If you don't think you can transition to knee-on-chest from kani basami, you might be able to transition quickly to side control. You sit up as quickly as possible and put your chest on top of his chest. While you're doing this, you can throw your legs out behind you. Consider judo's yoko-shiho-gatame hold here. And then once you have that, you might be able to quickly disengage if needed and get to your feet.
If you manage to get kani basami, but he gets up before you can get to a decent position, you can try transitioning to guard. Or you can try an oma plata by angling your body so that you're in a side by side position. As soon as he starts to sit up, you need to get your top leg out of there. Otherwise he can turn you over and take your back.
Just throwing out some ideas. Everyone has their own favorite techniques.
Hope that helps.
It depends on context.
The question is tagged "wrestling" and "groundwork" but, as others have pointed out, this move may not be "competition legal", depending on your rule set. By contrast, it is legal in many karate rule sets and, using your picture as the model, a left-legged kakato-geri (heel kick) would be an obvious choice.
There are two main followups one for each of two separate situations.
Competition: You move to a pin or a "ground and pound" position taking advantage of the fact that you can move on top of your opponent.
Everywhere else: Roll away and stand up quick. You don't want to be on the ground when his friends show up.
In situation 2 you actually probably did the variant where you are already prone at the start as opposed to choosing to go to ground.

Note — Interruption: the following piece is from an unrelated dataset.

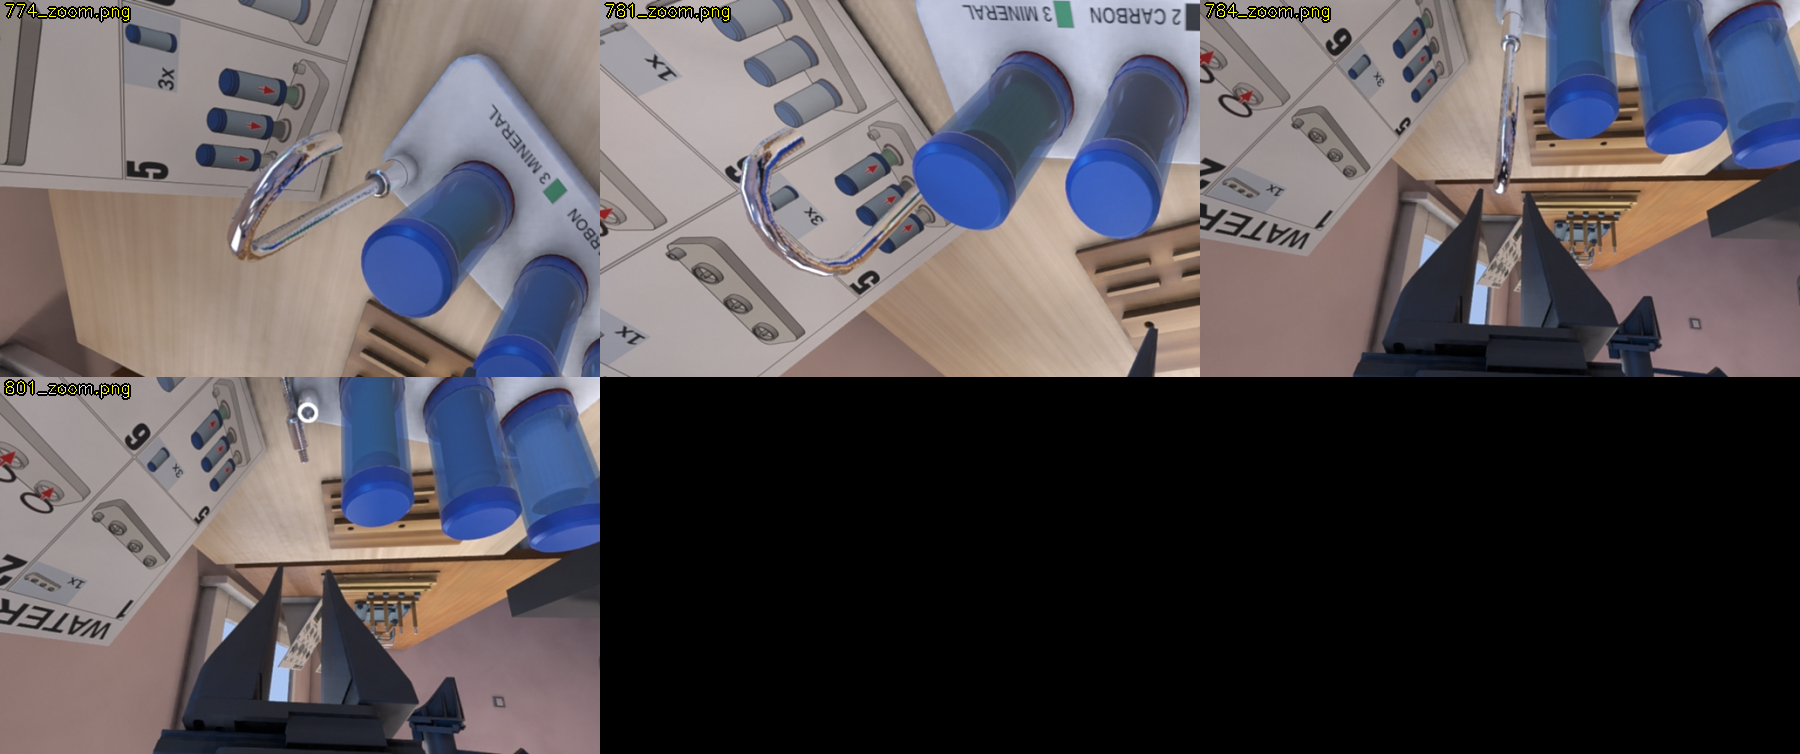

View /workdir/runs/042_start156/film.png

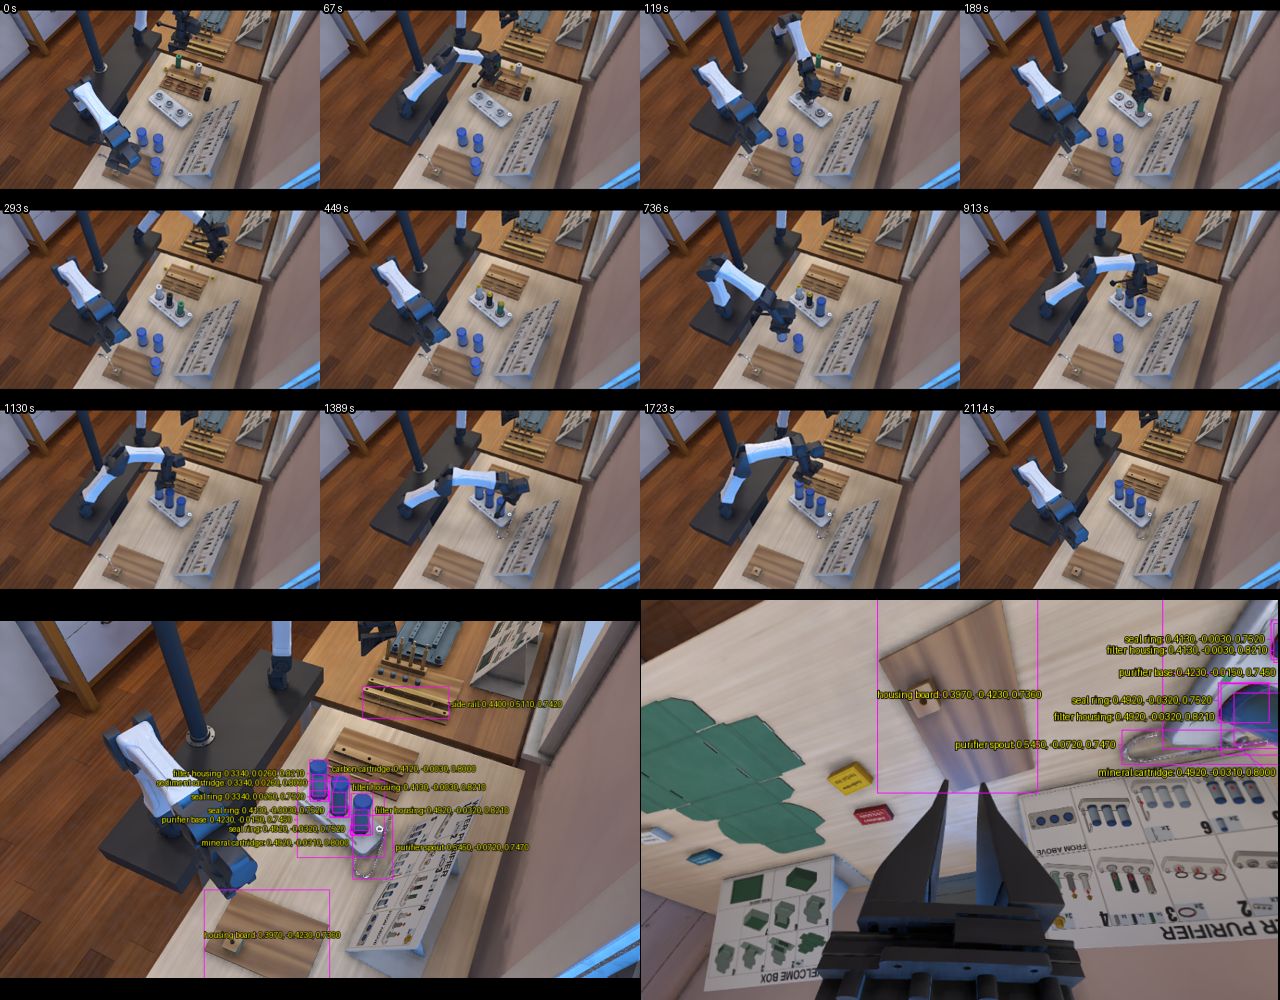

From the perspective of Capoeira (my current style), during a typical exchange in the roda, if you've dumped the other person to the ground without touching it yourself with anything other than the allowed hands, feet, and head, you've already won the exchange, so you will typically either just extract yourself and help your opponent up, or mock a "ground and pound" attack against your "fallen" opponent. Some players will show a strike with the top leg to the head to indicate that they could continue capitalizing on the position.
In the case where they have caught themselves on the way down, and have landed in some sort of bridge or queda de quatro ("fall onto four", basically a crabwalk position), you typically either disengage, allowing your opponent to rise, indicating that you acknowledge that they caught themselves acceptably and that you want to return the game to a more upright position where you're not stuck in a test of strength (Capoeira, in general, discourages a lot of wrestling, and prefers moving to something new if the takedown doesn't work immediately), or you try to transition to another movement. From that position, the two most common continuations I've seen are to either twist the torso and then the legs to continue the rolling back, forcing the other player to try to do something to either reinforce their bridge or to continue to roll with the movement, or to extricate the bottom leg and to continue rolling into a shown kick to the head. I have, on occasion, seen someone instead going the other direction, kicking the leg underneath out to sweep the defending player's legs out to compromise their bridge in that direction, but at that point, you're also compromising your own balance, so it's more risky, plus you need to be careful about who you do it to, because if their shoulders are at an awkward angle, you can cause injury when they suddenly have their bodyweight solely on their hands.